Schedule

The workshop featured 3 mini-courses held by senior speakers, 12 talks held by junior speakers, selected among participants, and one poster session. Here is the full schedule including junior talk abstracts:

GAeL_daily_abstracts

Senior Talks:

Title: Minimal model program on varieties with an action of a connected group

Abstract: The minimal model program is a series of elementary operations that to a projective variety associate a simpler birational model: a variety with numerically effective canonical divisor or a fibration whose fibres are Fano varieties (a Mori fibre space). In this mini-course we will be interested in the latter case. We are in this category for example if the variety we start with is covered by rational curves. The outcome of the minimal model program is not unique and two different Mori fibre spaces are connected by a sequence of elementary diagrams called Sarkisov program. The context of minimal model program turns out to be useful when studying properties of a connected algebraic group acting on a variety. Having such an action has strong consequences on the geometry of the variety, which for instance in this case cannot have ample canonical class. If the group is linear, the variety acted on is covered by rational curves. We will explain how the minimal model program is compatible with the action of the group and that there are Sarkisov programs compatible with the action of the group. We will then give applications to the study of connected algebraic subgroups of the Cremona group.

Title: Logarithmic and tropical moduli theory (notes)

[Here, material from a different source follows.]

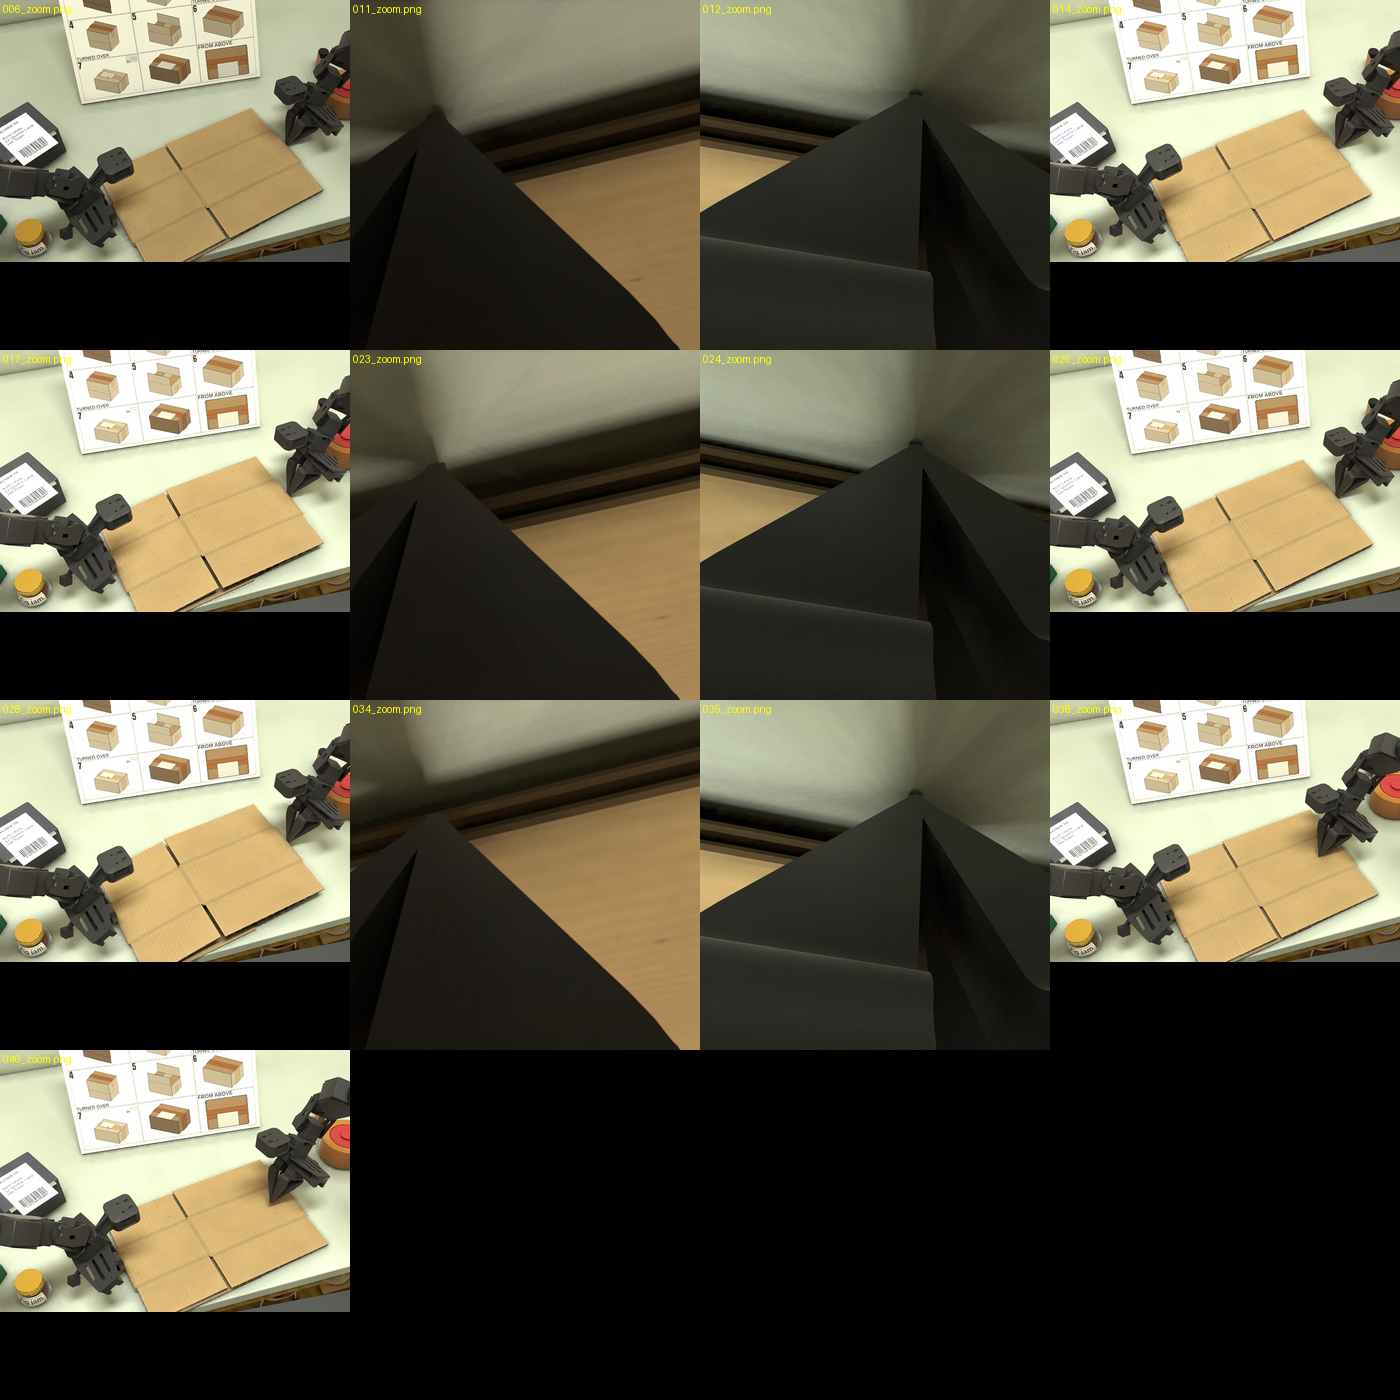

Abstract: Logarithmic geometry is an incarnation of the theory of manifolds with corners within algebraic geometry. As a result, it has lots of things to say about compactification problems, especially in the context of moduli theory. An important insight of the last decade has been that tropical geometry gives rise to a simple calculus for manipulating logarithmic structures. I will try to illustrate this by giving you a tour of moduli problems from the logarithmic perspective, focusing on the logarithmic geometry of stable curves, stable maps, and the Hilbert scheme. We will run into a number of beautiful geometric ideas along the way including Chow quotients, matroids, Gröbner theory, and semistable reduction.

Title: Hyper-Kähler manifolds and Lagrangian fibrations

Abstract: Compact hyper-Kähler manifolds are one of the building blocks of compact Kähler manifolds with trivial first Chern class and are the natural higher dimensional analogue of K3 surfaces. Lagrangian fibrations are the natural generalization of elliptic K3 surfaces. In these lectures I will give an introduction to hyper-Kähler manifolds with a focus on Lagrangian fibrations.